Our Impressions
Software is always a bit of an odd item to critique here at AnandTech; whereas we mostly focus on hardware with quantitative data that is largely indisputable, software involves a great deal of opinion and qualitative data that isn't nearly as cut and dried. We stand by our opinions, but not everyone is going to agree, and that's to be expected. Before putting down $100 or more on Vista, check it out yourself; everyone will have a slightly different opinion of how Vista works and if it's worth the hype and cost.
We'll save the conclusion for a bit and start instead with what we have and have not liked about Vista now that we have seen the final version. The big winners for Vista include the search features, the caching features, the extra security, and yes, even the new Aero UI. The index search we've already covered and there's not much else to say other than that it does what it's supposed to do very well - it's a night and day difference from earlier versions of Windows. Similarly, SuperFetch makes a huge departure from previous versions of Windows; on a system with 2GB of memory and a few days of training on one of our test systems it has learned to cache all of the office applications we use, our IM client, our mail client, our MP3 player, and other applications. The difference between loading these applications from disk and the RAM cache is simply remarkable; it's as if we never quit the application at all.
With the new security features the relationship is a little more love/hate and we can certainly poke holes in them even if we like them. Windows has simply been insecure for too long and users have suffered for it. By making default administrative accounts run in a reduced privilege mode, it's a good start to reining in the spyware/virus/zombie phenomenon that has been making computing harder than it needs to be. It's by no means the silver bullet - after all for many computers hosing a user's home directory is just as good as hosing the entire system - but it is something that should keep systems better protected in the short term, and in the long term we will need to see how unscrupulous software authors try to poke holes in the system.

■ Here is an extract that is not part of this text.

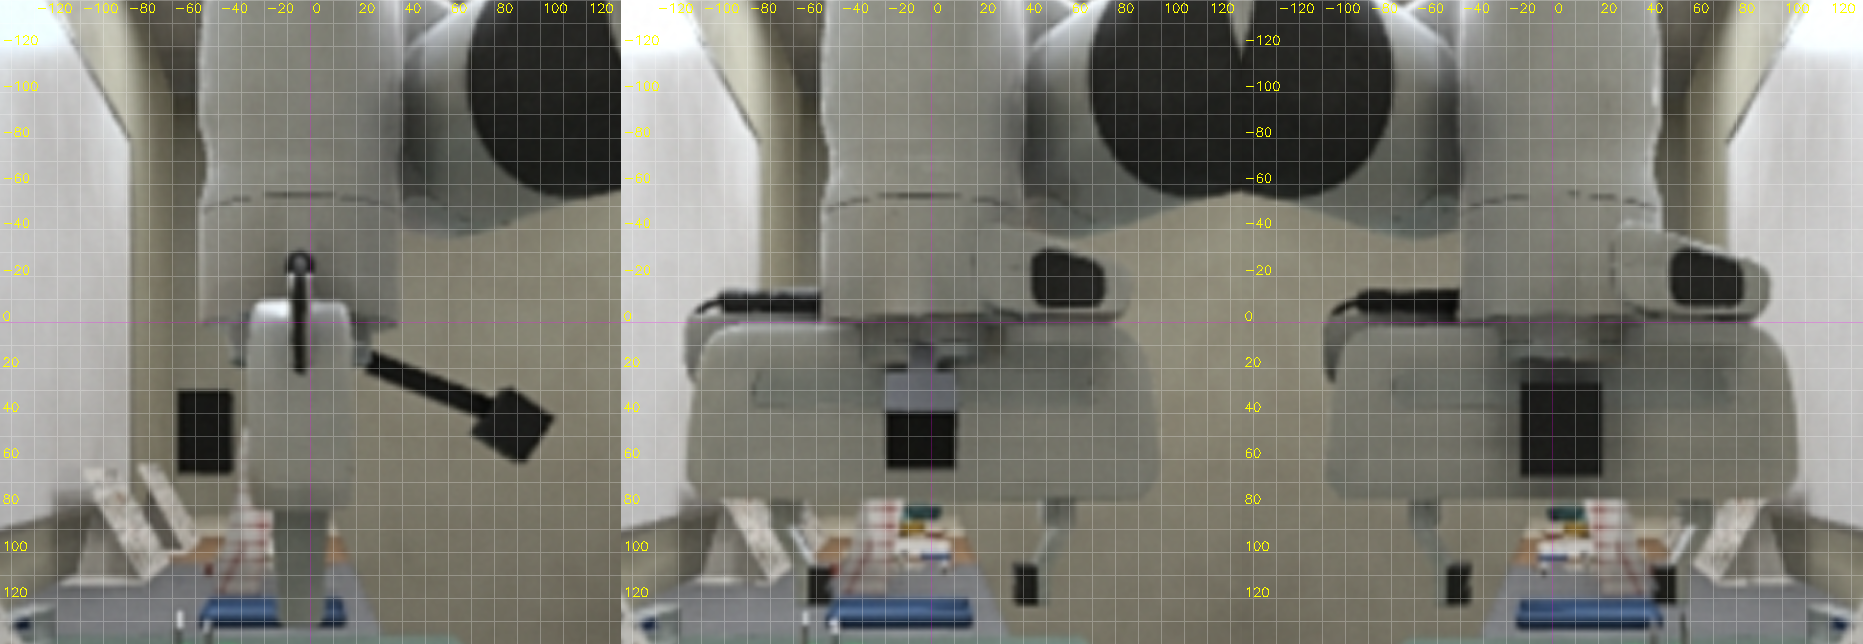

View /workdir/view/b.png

Similarly, after having gone through several iterations of the UI as Microsoft has knocked out the bugs, we're happy with the Aero UI. Although being shiny doesn't hurt its case, the strengths of the UI here are in navigation and integration of searching into the file browser. Little things like being able to click on a level in the address bar and immediately be taken there are extremely useful once you learn the UI, and we have finally managed to get over the missing menu bar and realize we don't need it, though we tend to use keyboard shortcuts a lot here.
Last, the new installer deserves a spot. The Windows XP installer is insufferable and we all know it; it's barely a step above using DOS to install Windows and it's even worse when IDE/RAID drivers are required to be loaded off of a floppy disk at a time when many people don't even use one any more. A cut-down Windows UI and USB support make the process far less painful, and the image-based installer means that the whole process is over in as little as 15 minutes.
Moving down the ladder from things we like are things we're effectively neutral on; these are the things that Vista has not really sold us on but neither is it a problem. Compatibility is the first thing to fall into this area, as on the one hand Microsoft is known for bending over backwards for compatibility, and on the other hand it could always be better. UAC problems aside, we have yet to be able to find anything other than system utilities and video codecs that don't work under Vista. For most people this will be fine, though gamers in particular will be unhappy that they're back to using the built in NVIDIA/AMD controls to tweak their graphics cards.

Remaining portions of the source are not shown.